Ever felt had? JE Sheehy has, by none other than James “LCD Soundsystem” Murphy.
“I told all my friends that I’m doing fine, but we know, and you know, it’s just a lie”, he sings on “Bored at the ECMAs”, a song from Beard Springsteen’s EP, Some Kind of Lobster that a recent press release notes is about “…the realization that history simply failed to deliver the promises of LCD Soundsystem’s ‘All My Friends’.” That song, recognized by some as being the best song of the millennium so far, is wide open for interpretation. Is it happy or sad? Burned out and passionless or the spark of a new fire? Is it about being young or getting old? Getting drunk or drying out?
In the end it doesn’t really matter how you read it. As “Bored at the ECMAs” soberly points out, the final outcome is the same: in a world increasingly ‘connected’, humans are more isolated and disenchanted than at any other point in history. The idea of ‘friends’ is a construct and label that’s lost its meaning.
How many of us have struggled and stumbled over how to describe a virtual stranger who’s social media feed and circle we’ve fallen into. Are they a ‘friend’ when we’ve never sat down face to face and actually exchanged words? And what would this ‘friend’ refer to us if they found themselves in a similar predicament? And what if the whole ‘friendship’ is one-sided, because they don’t see your feed as often as you see theirs? What if, like the protagonist of “Bored at the ECMAs”, we can’t stand these friend’s faces? What’s the point of even having ‘friends’ if nothing about that relationship is friendly?

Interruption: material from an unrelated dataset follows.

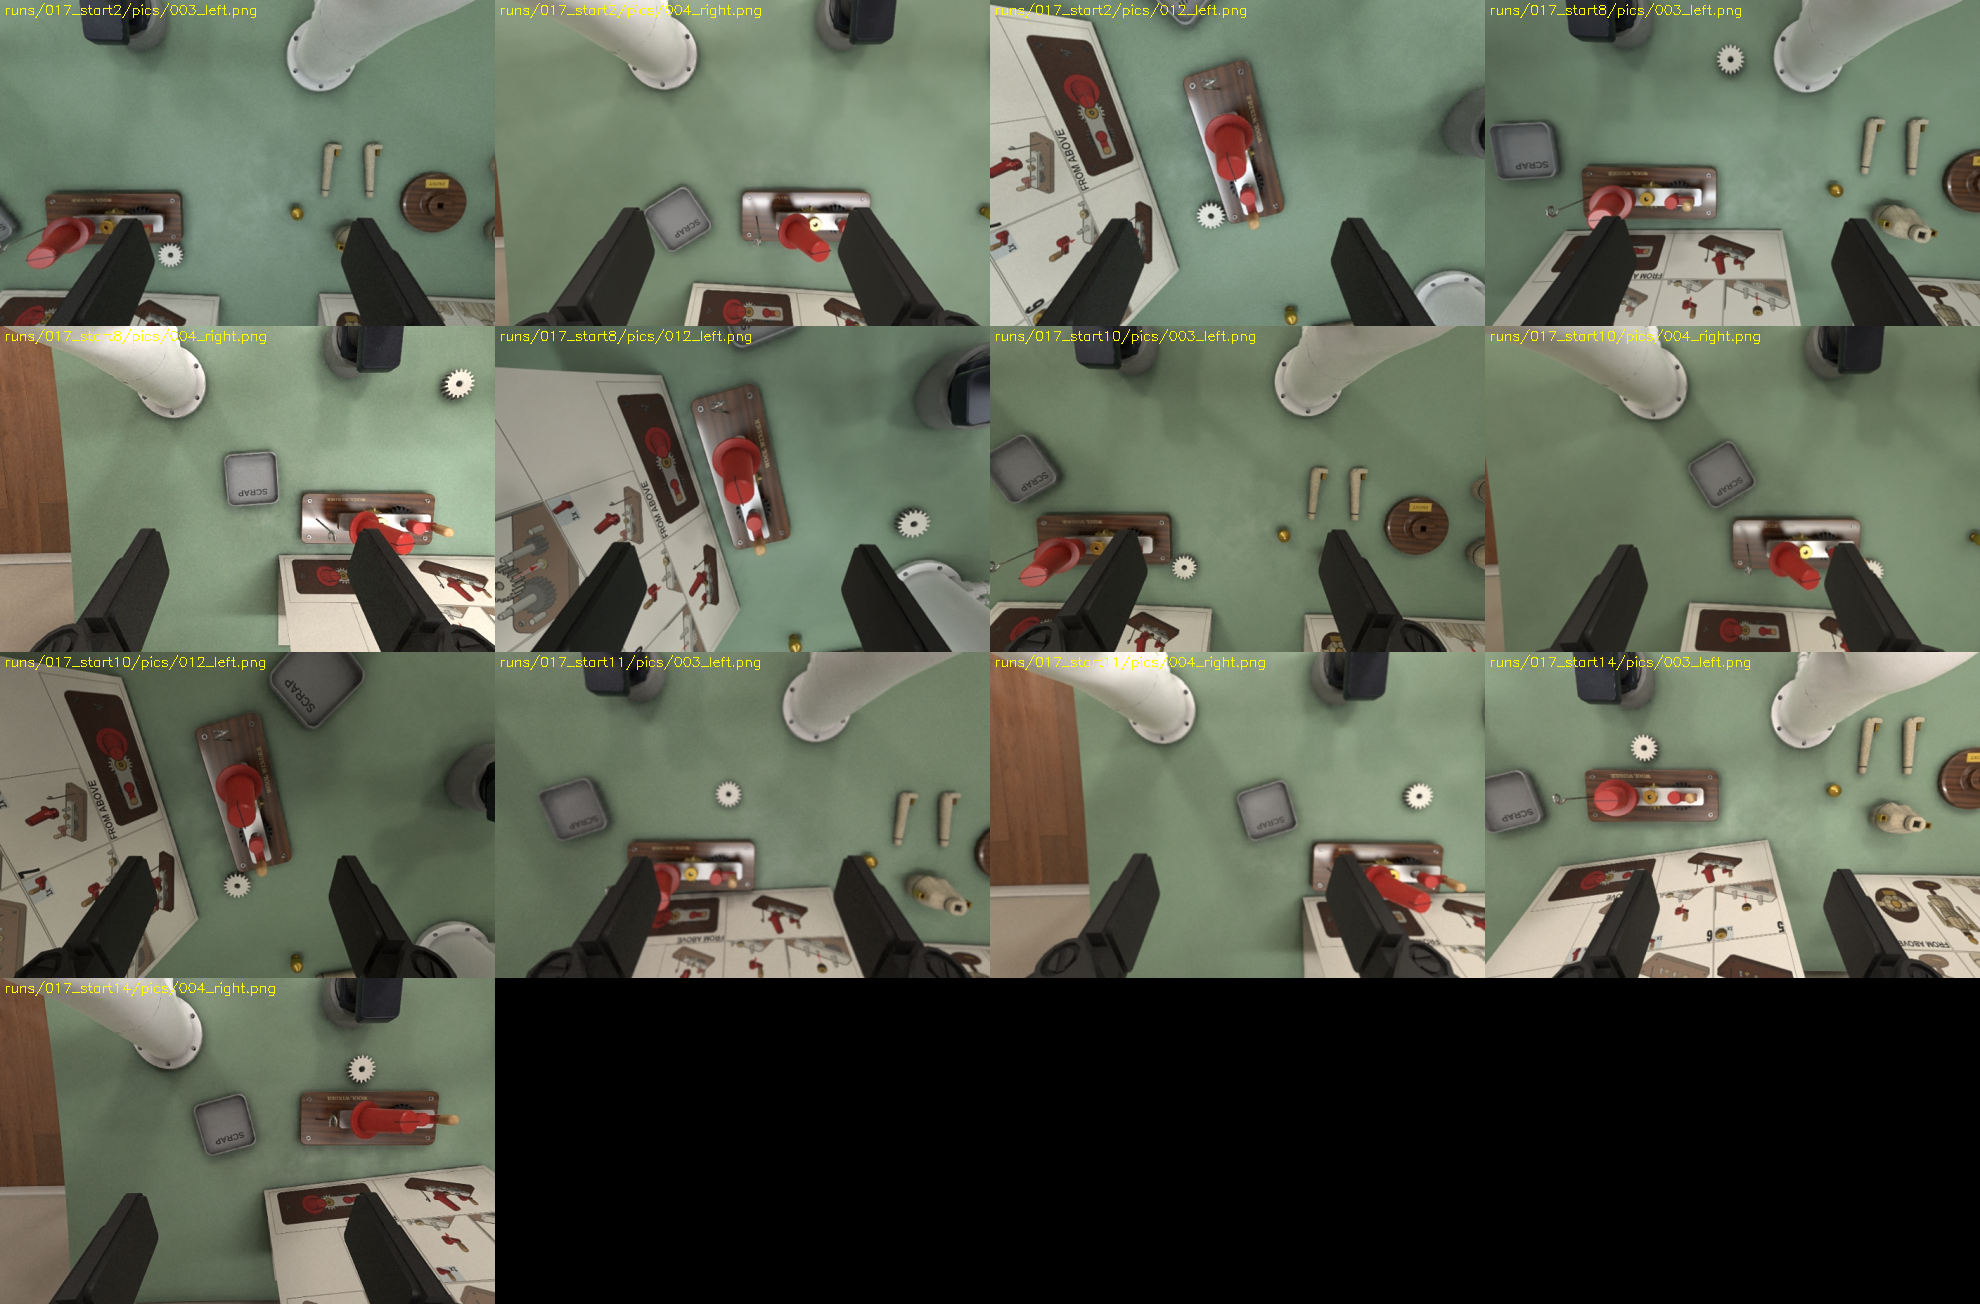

Where are your friends? They’re bored out of their brains, sitting at the ECMAs because “That’s what you’re supposed to do, right?” But everyone knows that everyone else is just waiting for the chance to hit the bar to summon up the liquid courage needed to play the “My Life’s Great” game and hoping they come out ahead by the time they go home alone. “Bored at the ECMAs” may have nothing at all to do with the annual Maritimes music awards, but that title couldn’t be any better at nailing the malaise and melancholy Millennials and the Middle Aged alike are both feeling in 2016: What the hell happened to my ‘friends’? What happened to my future?